The SSD performs well, reporting write and read speeds of 1520.7MB/s and 3150.3MB/s with ATTO Disk Benchmark, and allowing the Envy 34 to be up and running with Windows 10 in just 10 seconds. The secondary hard drive is a more modest performer, delivering 149MB/s for both write and read, but that's perfectly adequate for simply storing files and documents.

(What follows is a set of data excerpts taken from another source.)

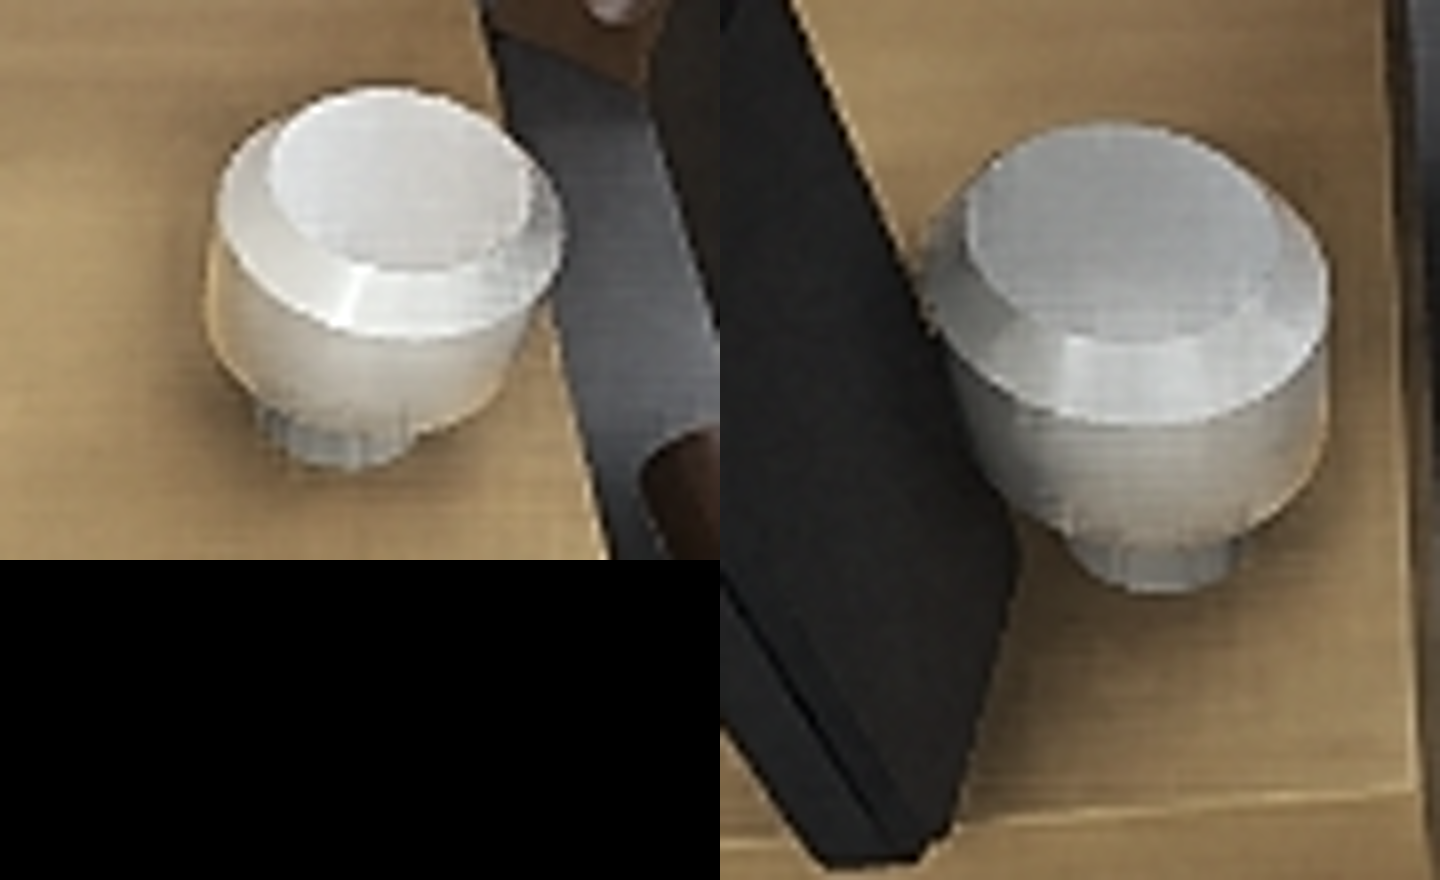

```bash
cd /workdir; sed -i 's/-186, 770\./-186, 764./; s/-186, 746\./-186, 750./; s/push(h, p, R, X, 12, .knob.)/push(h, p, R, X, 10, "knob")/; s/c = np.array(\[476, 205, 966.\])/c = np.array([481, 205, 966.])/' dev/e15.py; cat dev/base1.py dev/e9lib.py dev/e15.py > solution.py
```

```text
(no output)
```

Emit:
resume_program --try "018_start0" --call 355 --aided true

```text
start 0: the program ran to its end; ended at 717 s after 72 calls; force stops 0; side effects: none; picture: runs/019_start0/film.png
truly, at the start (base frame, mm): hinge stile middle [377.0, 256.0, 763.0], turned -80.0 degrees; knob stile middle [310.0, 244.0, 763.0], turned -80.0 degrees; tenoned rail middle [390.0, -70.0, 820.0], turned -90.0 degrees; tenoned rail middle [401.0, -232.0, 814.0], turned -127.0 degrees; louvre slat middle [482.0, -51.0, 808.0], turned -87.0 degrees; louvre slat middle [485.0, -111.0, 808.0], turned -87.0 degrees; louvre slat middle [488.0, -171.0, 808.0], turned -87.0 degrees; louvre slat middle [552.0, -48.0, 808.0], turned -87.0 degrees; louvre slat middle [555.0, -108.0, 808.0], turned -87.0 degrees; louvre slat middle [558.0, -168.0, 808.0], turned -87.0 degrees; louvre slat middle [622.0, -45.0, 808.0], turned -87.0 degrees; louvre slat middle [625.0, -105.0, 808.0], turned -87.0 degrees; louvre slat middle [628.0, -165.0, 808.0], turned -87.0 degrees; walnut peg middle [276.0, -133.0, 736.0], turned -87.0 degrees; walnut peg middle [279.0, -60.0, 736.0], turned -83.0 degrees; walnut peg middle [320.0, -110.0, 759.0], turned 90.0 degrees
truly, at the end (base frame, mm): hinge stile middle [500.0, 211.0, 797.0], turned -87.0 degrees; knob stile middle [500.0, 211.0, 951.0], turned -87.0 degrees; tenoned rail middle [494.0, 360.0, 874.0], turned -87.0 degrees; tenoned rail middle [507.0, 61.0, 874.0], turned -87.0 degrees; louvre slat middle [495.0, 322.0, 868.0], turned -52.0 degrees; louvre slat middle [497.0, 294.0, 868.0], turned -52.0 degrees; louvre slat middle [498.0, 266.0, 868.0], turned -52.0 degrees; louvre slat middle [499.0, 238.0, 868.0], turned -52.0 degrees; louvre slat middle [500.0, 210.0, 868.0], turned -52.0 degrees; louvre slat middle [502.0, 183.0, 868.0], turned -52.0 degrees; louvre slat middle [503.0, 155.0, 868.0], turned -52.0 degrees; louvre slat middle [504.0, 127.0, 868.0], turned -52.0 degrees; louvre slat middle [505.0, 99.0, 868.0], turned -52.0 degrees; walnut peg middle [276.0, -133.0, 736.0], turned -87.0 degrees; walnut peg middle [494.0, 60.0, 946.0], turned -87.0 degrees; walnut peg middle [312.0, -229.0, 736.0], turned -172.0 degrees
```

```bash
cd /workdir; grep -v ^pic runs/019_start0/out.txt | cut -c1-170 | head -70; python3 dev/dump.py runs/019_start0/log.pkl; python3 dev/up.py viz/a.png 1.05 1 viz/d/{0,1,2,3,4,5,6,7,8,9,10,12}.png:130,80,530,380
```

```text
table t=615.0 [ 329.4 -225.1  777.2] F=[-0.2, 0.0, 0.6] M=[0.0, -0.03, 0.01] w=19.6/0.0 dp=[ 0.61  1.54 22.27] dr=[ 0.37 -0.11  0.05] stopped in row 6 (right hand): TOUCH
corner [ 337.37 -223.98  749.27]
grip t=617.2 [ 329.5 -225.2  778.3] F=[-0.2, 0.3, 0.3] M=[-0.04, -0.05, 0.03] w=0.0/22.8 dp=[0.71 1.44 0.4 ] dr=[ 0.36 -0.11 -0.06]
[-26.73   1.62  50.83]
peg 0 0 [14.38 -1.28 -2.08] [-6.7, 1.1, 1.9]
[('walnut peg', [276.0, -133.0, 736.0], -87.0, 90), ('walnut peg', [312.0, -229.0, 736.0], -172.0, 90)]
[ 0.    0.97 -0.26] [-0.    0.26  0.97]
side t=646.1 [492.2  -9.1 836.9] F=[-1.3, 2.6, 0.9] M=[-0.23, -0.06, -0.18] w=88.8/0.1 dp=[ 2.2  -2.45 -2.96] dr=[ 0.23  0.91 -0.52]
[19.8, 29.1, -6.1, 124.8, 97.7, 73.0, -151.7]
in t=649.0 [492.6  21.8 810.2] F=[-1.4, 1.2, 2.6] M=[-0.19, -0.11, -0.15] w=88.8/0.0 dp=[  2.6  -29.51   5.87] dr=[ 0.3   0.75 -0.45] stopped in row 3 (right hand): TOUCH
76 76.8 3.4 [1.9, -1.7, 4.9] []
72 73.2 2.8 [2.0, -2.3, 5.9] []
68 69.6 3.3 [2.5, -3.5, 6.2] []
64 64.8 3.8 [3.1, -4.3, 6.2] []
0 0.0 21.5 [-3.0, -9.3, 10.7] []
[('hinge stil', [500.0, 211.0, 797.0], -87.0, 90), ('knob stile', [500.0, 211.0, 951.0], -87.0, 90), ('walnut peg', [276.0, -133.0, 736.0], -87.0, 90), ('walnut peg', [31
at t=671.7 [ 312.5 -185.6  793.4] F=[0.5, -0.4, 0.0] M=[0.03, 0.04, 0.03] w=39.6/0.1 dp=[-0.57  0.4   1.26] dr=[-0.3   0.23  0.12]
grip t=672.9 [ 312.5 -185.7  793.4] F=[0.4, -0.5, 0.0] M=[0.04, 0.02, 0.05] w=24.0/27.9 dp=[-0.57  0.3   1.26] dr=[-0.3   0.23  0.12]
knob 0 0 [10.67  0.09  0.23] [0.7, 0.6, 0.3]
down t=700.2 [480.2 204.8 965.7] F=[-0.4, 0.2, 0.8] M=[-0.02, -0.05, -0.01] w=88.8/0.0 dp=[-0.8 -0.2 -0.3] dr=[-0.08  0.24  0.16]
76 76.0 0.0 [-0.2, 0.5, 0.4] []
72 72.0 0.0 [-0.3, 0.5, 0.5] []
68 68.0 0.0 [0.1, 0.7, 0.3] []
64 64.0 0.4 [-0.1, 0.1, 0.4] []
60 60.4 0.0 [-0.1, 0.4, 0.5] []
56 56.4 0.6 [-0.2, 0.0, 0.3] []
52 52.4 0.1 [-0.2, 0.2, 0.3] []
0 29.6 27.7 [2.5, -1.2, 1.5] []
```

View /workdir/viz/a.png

There's enough raw horsepower to handle a variety of applications too, with the i7 processor achieving strong single- and multi-processor scores of 4480 and 13,600 respectively in the Geekbench 4 test suite. And while HP doesn't market the Envy 34 as a graphics workstation, its score of 89 frames per second (fps) in Cinebench R15's OpenGL test shows it can handle gaming at home, or video-editing for business presentations -- although, in both cases, many users might prefer a display with true 4K resolution. However, our main concern is the fact that the Envy 34 provides even fewer upgrade options than Apple's iMac. The single configuration available in the UK doesn't provide any build-to-order options, and while HP's data sheet states that the Envy 34's two memory slots can handle up to 16GB of RAM, there's no easy access to the motherboard for user upgrades, which seems remarkably short-sighted for such a high-end PC.
It's hard not to admire the sheer extravagance of HP's Envy 34 and, on a more practical level, it's certainly powerful enough to handle a variety of creative applications, as well as entertainment and gaming. However, it still seems a little uncertain of its target audience. Gamers and business users alike will lament the lack of expansion and upgrade potential, while video buffs and Netflix addicts might simply prefer to buy a 4K display for their existing PC. If you can afford it, then the Envy 34 provides a stylish and impressive home entertainment system or executive desktop PC -- but that curved screen will have to work pretty hard to justify the price tag.